Bengkulu, Investigasi.news– Polemik mencuat di lingkungan Fakultas Hukum Universitas Dehasen Bengkulu setelah mahasiswa mengeluhkan kewajiban mengikuti studi tour sebagai syarat akademik. Kegiatan yang diumumkan akan berlangsung pada bulan Juni 2025 itu dibebankan kepada mahasiswa dengan biaya sebesar Rp5.800.000, menuai kritik karena dianggap memberatkan dan sarat tekanan dari pihak dosen.
Surat pemberitahuan resmi dari Fakultas Hukum bernomor 890/UNIVED.F.7/E.1/II/2025 menyatakan bahwa studi tour akan dilaksanakan pada Juli 2025 ke empat kota, yaitu Jakarta, Bromo, Bali, dan Jogjakarta. Namun, informasi terbaru yang beredar di grup WhatsApp mahasiswa menunjukkan perubahan mendadak jadwal dan dugaan intimidasi terhadap mahasiswa yang tidak mampu mengikuti kegiatan tersebut.
Dalam salah satu pesan WhatsApp yang dikirim oleh Dosen dengan inisial Sandi A., disebutkan:
“Saya tunggu konfirmasi terakhir tanggal 14. Lewat dari tanggal tersebut mohon konfirmasi ke prodi mau seperti apa. Karena mengingat studi tour syarat untuk melaksanakan ujian proposal dan skripsi. Apabila tidak dapat melaksanakan studi tour tahun ini maka ujian proposal dan skripsi belum dapat dilaksanakan,” tulisnya pada Minggu (12/5).
Pernyataan tersebut sontak memicu keresahan di kalangan mahasiswa. Banyak dari mereka merasa keberatan, terutama karena tidak semua mahasiswa mampu membayar biaya perjalanan yang cukup besar. Bahkan, dalam pesan yang sama, dosen tersebut menegaskan bahwa mahasiswa yang tidak ikut studi tour tahun ini tidak akan bisa melanjutkan proses akademik.
“Yang tidak bisa ikut studi tour tidak jadi masalah, bisa ikut tahun depan.
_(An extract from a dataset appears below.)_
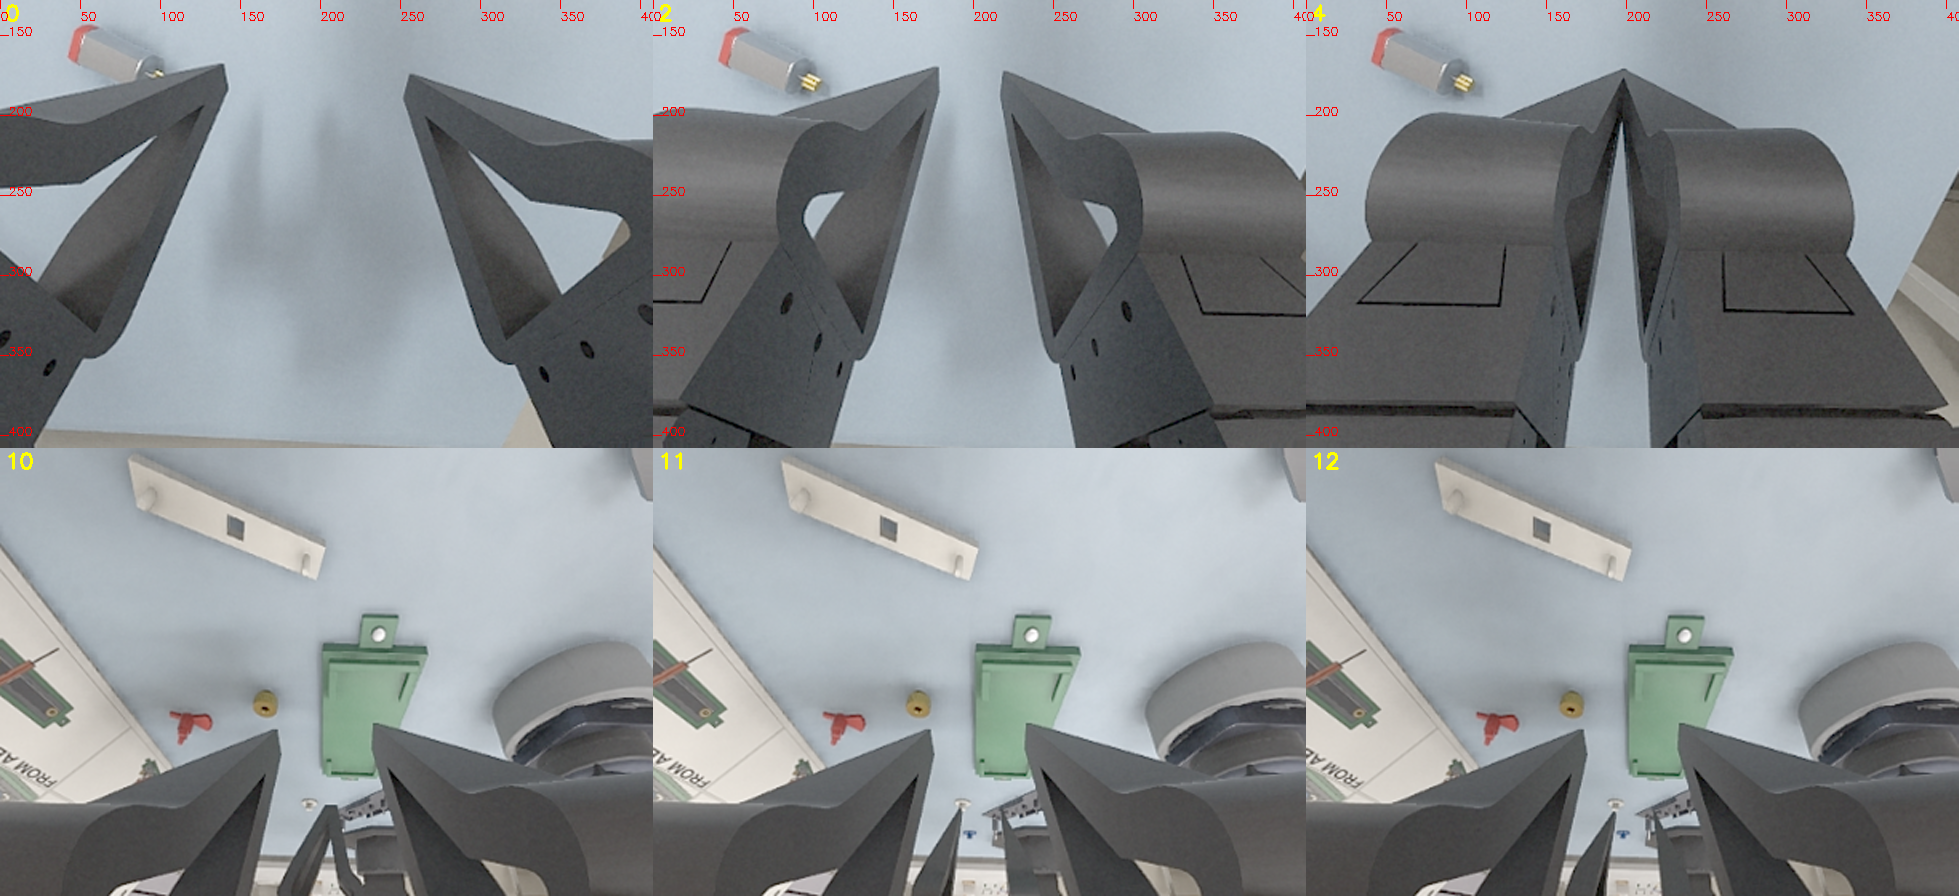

Bagi yang tidak bisa ikut, tidak memprovokasi kawan-kawan lain untuk tidak ikut juga, karena yang provokatif untuk menyampaikan ke pak Helmi Hasan dan membagikan nomor WA Helmi Hasan, sudah sampai ke Pak Dekan,” lanjutnya.
Lebih lanjut, Sandi A. meminta agar dirinya dijadikan admin grup WhatsApp agar dapat mengeluarkan mahasiswa yang dianggap “provokatif”.
“Tolong jadikan saya admin grup agar saya dapat mengeluarkan orang provokatif ini,” tegasnya.
Salah satu mahasiswa kemudian memberanikan diri menyampaikan keluhan kepada Gubernur Bengkulu, Helmi Hasan. Dalam pesan yang beredar luas, mahasiswa tersebut menulis:
“Kami selaku mahasiswa Universitas Dehasen Bengkulu menginformasikan bahwa mahasiswa khususnya jurusan hukum diwajibkan mengikuti studi tour… namun banyak dari pihak kami keberatan dan terkendala dengan biaya keberangkatan tersebut… menurut informasi yang Bapak telah sampaikan, bahwa study tour telah ditiadakan. Mohon tindak lanjut atas permasalahan ini Pak,” tulis mahasiswa yang tak disebutkan namanya.
Pihak kampus hingga saat ini belum memberikan klarifikasi terbuka. Namun isu ini telah menarik perhatian publik, terutama karena menyangkut dugaan penyalahgunaan kewenangan dan pemaksaan kewajiban akademik dengan konsekuensi yang tidak proporsional.
Aktivis pendidikan dari Bengkulu, yang meminta namanya tidak disebut, menilai tindakan tersebut tidak etis dan bisa melanggar prinsip keadilan dalam pendidikan tinggi. “Kalau kegiatan tambahan seperti study tour dijadikan syarat skripsi, itu sangat bermasalah. Apalagi jika dibarengi dengan tekanan seperti itu,” ujarnya.
Redaksi Investigasi.news akan terus mengawal perkembangan kasus ini dan mencoba menghubungi pihak rektorat Universitas Dehasen Bengkulu untuk klarifikasi lebih lanjut.